I asked two women at the counter, both dressed in high-cut v-neck t-shirts, which exposed no cleavage, and even more modest khaki pants (instead of shorts), if they liked working here, and they answered in unison, “Yes.” (The only men I saw worked in the kitchen. There were maybe two or three on deck, wearing similar ensembles, save for their t-shirt necklines, which were round and collarless, crew neck-style.) One of the women informed me that Hooters is working on erecting two additional Hoots in Chicago proper, one in Logan Square and one in South Loop.
I told her that there are also plans to bring Hoots to Atlanta, in Reynoldstown, two minutes from downtown, too. She said, “Oh, cool.”
Somewhere between my first and second crab leg, American Airlines alerted me that my flight home was cancelled yet again, and that there were no flights into New York until the following morning. Naturally, one of my dining companions suggested we head back into the city and eat at a proper Midwestern Hooters for comparison.
It was like every other Hooters, complete with wilting salads dosed in unidentifiable dressings, fare best described as “flaccid” or “milky.” The atmosphere, however, was lively, and there were children present (unlike the so-called “family-friendly” Hoots). Our waitress, Samantha, was hospitable, and made sure to offer another round when our beers were only half drunk. The food was cold (don’t get the nachos) but there was a much wider selection at Hooters than Hoots, so, to each their own. Clearly, Hooters is built for customers to spend a healthy amount of time and money in.
Despite it’s crappy legacy, it’s easy to make an argument for why Hooters exists. Judging by the men I saw in Hooters, baby boomers fucking love the place, especially the version that involves short-shorts and “suntan” pantyhose straight out of 1983. I can’t say I share in their enthusiasm. I tried to find some redeeming qualities to the place beyond adolescent nostalgia and settled on this: Samantha was a great server, and Hooters’ has $5 beer specials, which is a mighty fine deal. If millennials are killing breastaurants, surely they must appreciate the affordability of its booze? Who doesn’t love a drink served in neon orange cup, not unlike the color of toxic waste?
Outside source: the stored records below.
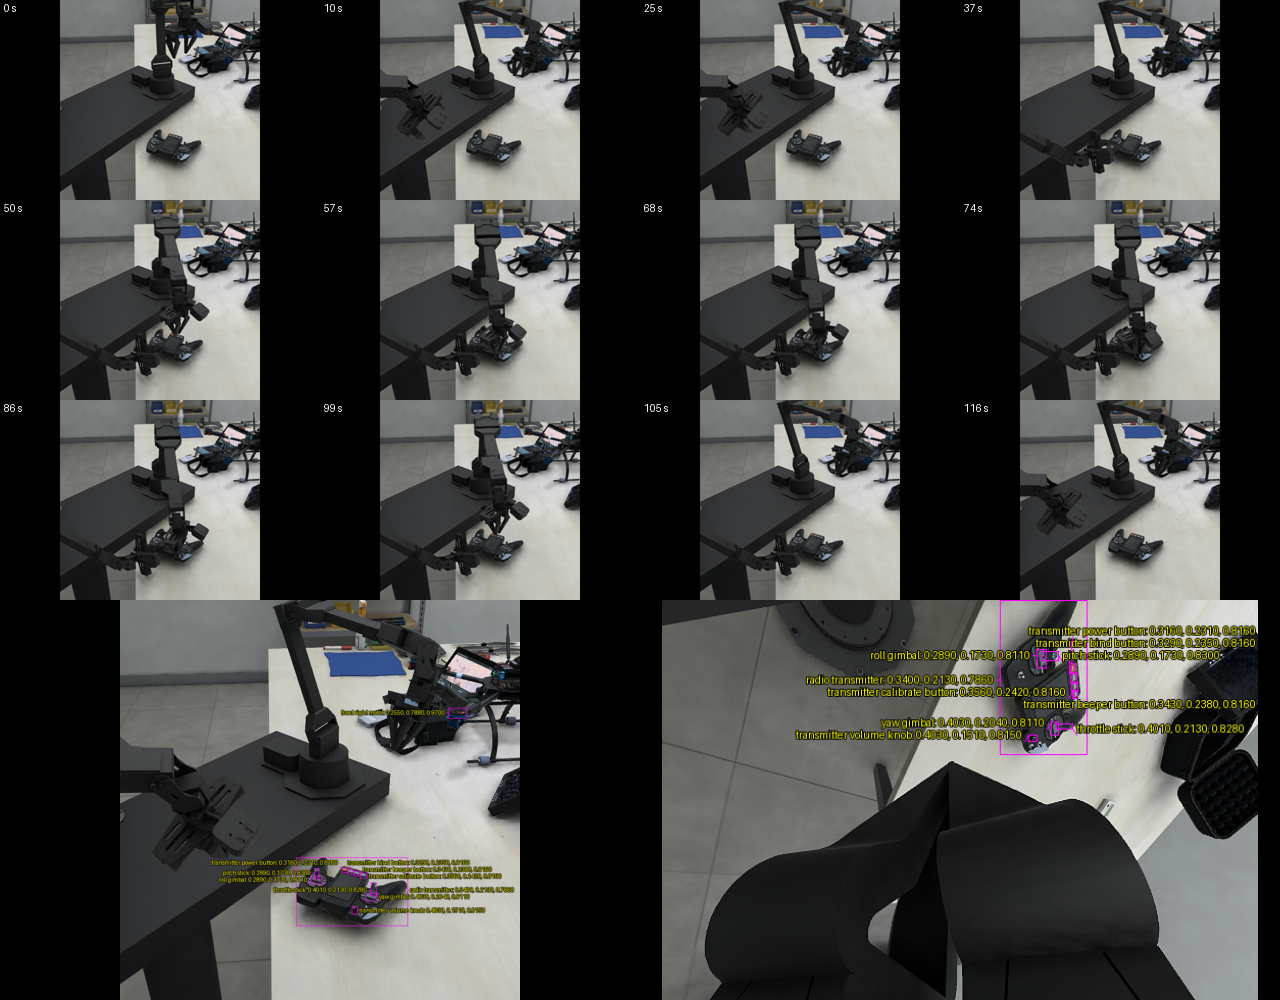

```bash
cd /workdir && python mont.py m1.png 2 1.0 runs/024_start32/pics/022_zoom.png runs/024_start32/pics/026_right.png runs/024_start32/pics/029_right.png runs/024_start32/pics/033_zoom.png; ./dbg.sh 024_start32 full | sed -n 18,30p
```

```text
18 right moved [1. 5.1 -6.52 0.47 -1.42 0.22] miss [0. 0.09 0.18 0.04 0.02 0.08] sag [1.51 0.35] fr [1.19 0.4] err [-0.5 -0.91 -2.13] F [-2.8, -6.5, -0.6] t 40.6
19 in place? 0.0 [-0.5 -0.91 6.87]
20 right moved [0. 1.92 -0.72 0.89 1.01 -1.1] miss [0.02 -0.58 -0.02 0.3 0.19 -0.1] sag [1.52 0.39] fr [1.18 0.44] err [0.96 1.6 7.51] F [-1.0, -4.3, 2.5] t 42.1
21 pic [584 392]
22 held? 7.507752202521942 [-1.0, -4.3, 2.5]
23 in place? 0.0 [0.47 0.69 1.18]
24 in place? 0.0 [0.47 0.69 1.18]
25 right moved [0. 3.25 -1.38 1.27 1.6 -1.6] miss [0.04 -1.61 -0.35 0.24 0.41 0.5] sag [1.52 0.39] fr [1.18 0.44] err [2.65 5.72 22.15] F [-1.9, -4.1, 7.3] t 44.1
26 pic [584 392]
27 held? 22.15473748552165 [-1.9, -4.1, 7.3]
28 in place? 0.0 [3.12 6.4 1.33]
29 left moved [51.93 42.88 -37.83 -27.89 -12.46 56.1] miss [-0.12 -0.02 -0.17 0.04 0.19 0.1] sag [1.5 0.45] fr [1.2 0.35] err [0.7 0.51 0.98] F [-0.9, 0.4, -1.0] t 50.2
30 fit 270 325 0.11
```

When compared to my experience at Chillers over a decade ago, Hooters gave me no pleasures. To be fair, neither did Hoots, once the novelty of eating at “the sexless Hooters” wore off. If wings are really, truly what you’re after, Wingstop is a much cheaper option (and in the case of the Cicero location—is literally across the street.) There’s really no reason to patronize either Hooters restaurant, unless, of course, you’re desperate for crab legs and only have 15 minutes to acquire them. In that case, hit up Hoots. They’ve got you covered.